Nous faisons 8% de notre chiffre d’affaires avec Internet et les terminaux mobiles. Le secteur est en croissance de 20% par année parce que la jeune génération joue essentiellement de cette façon-là. Si nous n’avons pas la possibilité de nous développer avec des jeux modernes et que, dans le même temps, des opérateurs offshore développent une offre foisonnante beaucoup plus concurrentielle que la nôtre, sans obligation de dédier leurs bénéfices à l’utilité publique, cette croissance du marché ne va pas se faire à notre profit, mais au profit des opérateurs offshore.
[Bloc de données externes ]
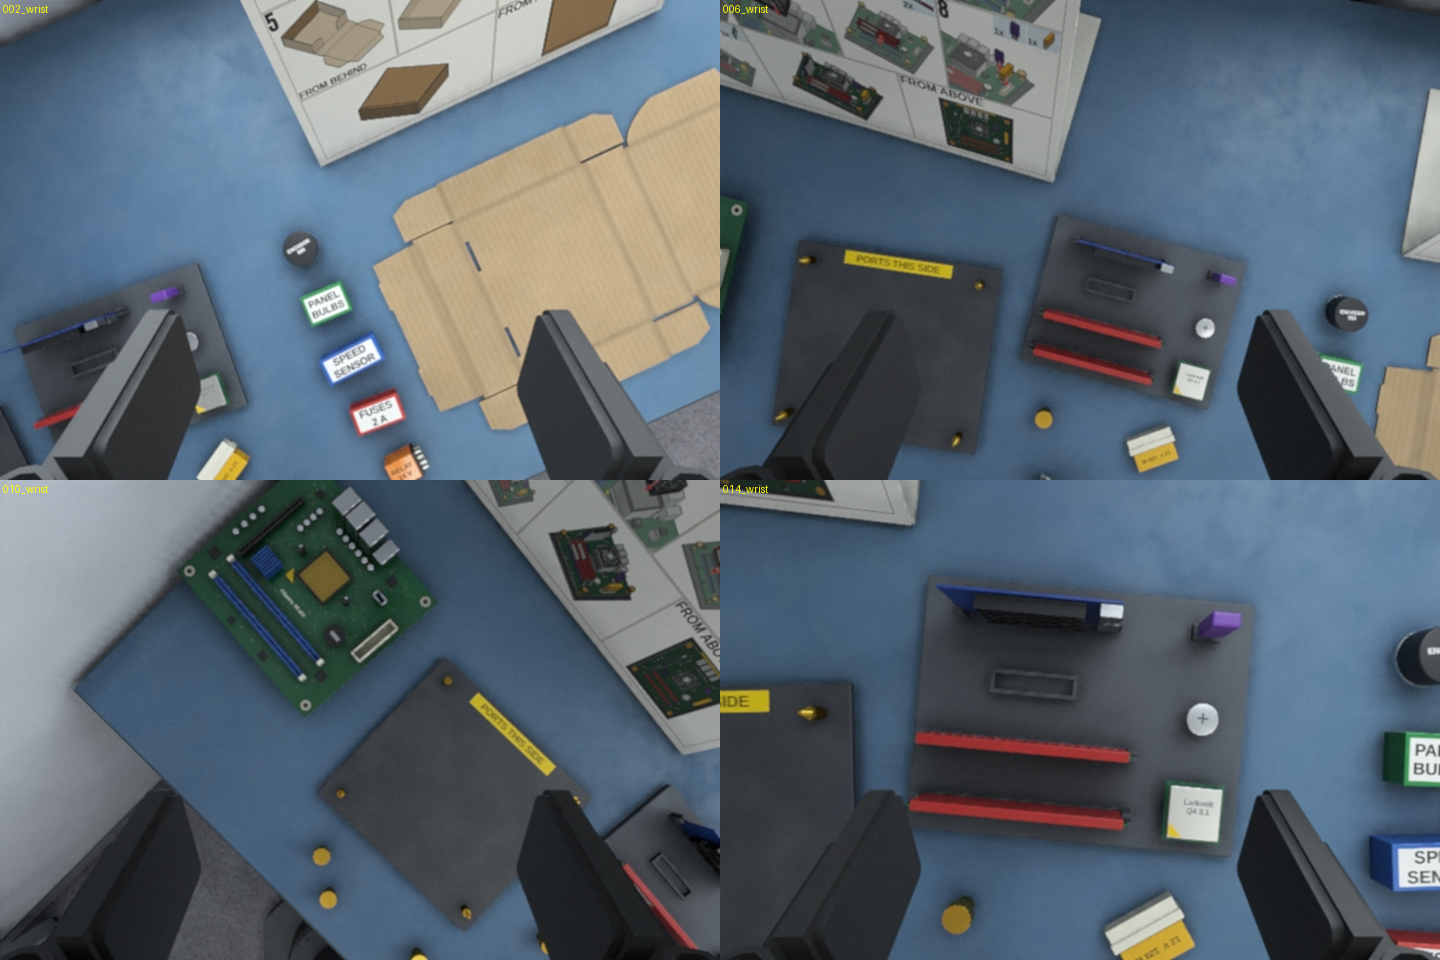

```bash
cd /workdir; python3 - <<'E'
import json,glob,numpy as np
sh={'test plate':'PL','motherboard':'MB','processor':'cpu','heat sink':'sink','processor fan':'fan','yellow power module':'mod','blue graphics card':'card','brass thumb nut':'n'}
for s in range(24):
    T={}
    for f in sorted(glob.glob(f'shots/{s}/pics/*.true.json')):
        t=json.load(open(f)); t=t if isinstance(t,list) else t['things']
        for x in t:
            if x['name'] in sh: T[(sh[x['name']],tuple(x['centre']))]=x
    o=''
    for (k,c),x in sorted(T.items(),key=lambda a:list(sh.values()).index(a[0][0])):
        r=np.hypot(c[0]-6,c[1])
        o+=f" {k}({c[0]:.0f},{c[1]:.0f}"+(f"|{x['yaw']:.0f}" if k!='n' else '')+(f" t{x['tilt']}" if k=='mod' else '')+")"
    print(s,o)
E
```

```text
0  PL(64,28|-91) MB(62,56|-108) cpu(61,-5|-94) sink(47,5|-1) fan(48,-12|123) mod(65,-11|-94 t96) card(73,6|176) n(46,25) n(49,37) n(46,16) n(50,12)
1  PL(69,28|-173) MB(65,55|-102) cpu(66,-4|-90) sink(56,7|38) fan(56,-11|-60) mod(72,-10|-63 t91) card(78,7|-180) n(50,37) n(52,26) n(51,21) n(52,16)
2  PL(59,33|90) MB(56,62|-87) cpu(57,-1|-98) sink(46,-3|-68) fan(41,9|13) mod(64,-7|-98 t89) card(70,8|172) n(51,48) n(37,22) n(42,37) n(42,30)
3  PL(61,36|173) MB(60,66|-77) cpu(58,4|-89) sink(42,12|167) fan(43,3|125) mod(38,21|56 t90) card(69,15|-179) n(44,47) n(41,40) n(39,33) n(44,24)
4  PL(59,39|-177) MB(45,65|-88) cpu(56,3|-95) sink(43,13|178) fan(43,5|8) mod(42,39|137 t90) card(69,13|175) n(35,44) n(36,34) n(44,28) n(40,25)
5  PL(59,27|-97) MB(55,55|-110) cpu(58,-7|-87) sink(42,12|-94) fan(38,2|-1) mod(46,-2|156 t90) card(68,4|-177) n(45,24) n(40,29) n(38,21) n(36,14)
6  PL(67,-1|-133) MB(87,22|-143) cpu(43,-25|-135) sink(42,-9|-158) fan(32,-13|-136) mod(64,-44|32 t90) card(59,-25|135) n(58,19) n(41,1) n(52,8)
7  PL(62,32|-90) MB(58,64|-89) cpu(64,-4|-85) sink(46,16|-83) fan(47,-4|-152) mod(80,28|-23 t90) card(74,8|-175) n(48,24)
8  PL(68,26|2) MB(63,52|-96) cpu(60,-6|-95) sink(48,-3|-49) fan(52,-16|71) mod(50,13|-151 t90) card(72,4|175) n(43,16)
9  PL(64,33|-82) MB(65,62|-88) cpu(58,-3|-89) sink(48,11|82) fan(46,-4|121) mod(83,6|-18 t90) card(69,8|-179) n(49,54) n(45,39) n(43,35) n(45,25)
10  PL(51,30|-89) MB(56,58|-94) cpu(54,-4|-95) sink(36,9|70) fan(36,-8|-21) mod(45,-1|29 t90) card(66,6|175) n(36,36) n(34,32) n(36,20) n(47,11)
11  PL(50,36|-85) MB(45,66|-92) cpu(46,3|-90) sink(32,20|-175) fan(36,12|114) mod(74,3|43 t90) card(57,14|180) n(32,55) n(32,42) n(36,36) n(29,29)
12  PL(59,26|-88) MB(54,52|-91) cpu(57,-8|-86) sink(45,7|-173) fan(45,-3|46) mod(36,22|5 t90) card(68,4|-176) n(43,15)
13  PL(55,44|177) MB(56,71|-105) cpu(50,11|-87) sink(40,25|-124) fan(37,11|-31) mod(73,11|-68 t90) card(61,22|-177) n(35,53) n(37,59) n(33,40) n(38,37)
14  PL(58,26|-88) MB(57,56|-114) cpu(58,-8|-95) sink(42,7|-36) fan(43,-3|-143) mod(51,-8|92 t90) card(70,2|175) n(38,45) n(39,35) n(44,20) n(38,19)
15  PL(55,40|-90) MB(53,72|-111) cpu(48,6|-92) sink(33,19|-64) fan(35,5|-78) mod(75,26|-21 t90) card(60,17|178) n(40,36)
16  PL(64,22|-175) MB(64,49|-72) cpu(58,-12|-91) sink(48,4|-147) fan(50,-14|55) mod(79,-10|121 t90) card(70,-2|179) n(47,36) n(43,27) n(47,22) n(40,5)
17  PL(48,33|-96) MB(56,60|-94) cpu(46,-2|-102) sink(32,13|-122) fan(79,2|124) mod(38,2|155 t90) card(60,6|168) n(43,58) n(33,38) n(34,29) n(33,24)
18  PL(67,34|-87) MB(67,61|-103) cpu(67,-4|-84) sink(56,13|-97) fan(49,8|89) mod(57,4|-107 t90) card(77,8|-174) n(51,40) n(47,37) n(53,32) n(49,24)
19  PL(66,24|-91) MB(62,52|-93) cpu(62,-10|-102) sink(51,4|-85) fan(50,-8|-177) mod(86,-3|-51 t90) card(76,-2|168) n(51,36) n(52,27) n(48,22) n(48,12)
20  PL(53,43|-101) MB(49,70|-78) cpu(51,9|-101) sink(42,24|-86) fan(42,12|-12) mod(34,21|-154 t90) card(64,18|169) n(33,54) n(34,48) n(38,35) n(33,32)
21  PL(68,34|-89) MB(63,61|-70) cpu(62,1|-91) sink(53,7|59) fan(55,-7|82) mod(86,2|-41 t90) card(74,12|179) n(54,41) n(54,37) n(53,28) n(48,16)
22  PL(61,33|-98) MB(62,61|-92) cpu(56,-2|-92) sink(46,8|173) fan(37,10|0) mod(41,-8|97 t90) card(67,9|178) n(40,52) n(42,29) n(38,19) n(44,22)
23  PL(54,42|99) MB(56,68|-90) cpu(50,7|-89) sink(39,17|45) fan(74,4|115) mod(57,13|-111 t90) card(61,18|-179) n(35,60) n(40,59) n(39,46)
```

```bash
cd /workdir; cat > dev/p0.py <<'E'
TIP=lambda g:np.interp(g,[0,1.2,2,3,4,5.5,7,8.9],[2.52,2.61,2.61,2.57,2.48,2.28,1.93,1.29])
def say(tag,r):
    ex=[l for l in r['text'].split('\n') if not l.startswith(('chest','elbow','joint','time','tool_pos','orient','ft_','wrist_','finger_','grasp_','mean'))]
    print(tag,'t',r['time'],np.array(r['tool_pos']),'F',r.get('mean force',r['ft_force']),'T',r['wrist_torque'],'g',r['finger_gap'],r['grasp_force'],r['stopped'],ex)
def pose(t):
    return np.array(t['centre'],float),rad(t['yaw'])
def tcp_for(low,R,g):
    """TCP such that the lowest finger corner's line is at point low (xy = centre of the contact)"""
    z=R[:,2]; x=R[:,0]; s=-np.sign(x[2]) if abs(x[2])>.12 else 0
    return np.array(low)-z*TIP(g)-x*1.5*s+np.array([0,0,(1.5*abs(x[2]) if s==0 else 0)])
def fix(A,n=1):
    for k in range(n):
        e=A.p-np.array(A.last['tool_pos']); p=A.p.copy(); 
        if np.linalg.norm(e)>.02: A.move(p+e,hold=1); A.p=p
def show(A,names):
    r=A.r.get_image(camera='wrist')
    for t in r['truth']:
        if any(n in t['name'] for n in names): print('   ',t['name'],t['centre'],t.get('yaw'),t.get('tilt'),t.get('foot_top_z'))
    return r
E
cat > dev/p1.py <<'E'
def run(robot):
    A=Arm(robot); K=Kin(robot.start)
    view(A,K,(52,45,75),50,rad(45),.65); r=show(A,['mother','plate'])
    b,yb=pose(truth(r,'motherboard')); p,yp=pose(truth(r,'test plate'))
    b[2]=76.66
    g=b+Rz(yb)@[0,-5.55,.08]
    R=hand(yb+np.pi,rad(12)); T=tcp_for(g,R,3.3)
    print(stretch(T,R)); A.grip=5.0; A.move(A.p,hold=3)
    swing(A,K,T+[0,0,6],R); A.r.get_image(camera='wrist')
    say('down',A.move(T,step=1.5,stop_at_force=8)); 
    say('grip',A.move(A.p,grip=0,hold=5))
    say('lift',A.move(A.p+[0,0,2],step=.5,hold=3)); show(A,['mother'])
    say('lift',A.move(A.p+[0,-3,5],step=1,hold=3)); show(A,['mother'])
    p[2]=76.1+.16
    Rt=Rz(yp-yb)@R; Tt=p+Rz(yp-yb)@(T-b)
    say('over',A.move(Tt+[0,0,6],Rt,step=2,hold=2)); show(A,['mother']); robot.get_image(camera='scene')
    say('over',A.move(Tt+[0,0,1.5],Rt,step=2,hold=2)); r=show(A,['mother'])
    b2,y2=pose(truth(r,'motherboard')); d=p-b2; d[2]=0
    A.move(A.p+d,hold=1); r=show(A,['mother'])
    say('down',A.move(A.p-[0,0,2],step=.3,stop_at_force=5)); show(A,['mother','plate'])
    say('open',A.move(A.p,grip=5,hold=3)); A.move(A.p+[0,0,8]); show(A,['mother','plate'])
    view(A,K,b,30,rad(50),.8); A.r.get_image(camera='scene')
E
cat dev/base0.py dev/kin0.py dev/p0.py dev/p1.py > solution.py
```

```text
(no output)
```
Pourquoi ne pourriez-vous pas capter ce marché digital actuellement?

Nos concurrents offshore sont beaucoup plus attractifs que nous. Ils n’ont pas l’obligation de prélever une partie du chiffre d’affaires pour constituer un bénéfice de 217 millions pour l’utilité publique. Cet argent, ils le redonnent aux joueurs sous forme de gain. Le joueur va donc avoir intérêt à aller jouer sur ces sites de jeux illégaux. Le taux de retour d’un site offshore est de 95%. Le nôtre, sur l’ensemble de nos jeux, est de 66%. La différence s’explique notamment par l’utilité publique et les commissions aux points de vente, de 29 millions de francs dans le canton de Vaud en 2017, qui touchent à 75% des petits commerces indépendants. La Loterie Romande existe dans ce but-là. La Suisse a le système le plus pur, avec un lien direct entre le joueur et le bénéficiaire. Nos études de marché montrent que les joueurs le savent. Ils se disent: «Je gagnerai peut-être, ou peut-être pas. Mais je sais que, si je ne gagne pas, l’argent que j’aurai perdu ira au club de foot de mon village, à ma chorale, à ma fanfare.»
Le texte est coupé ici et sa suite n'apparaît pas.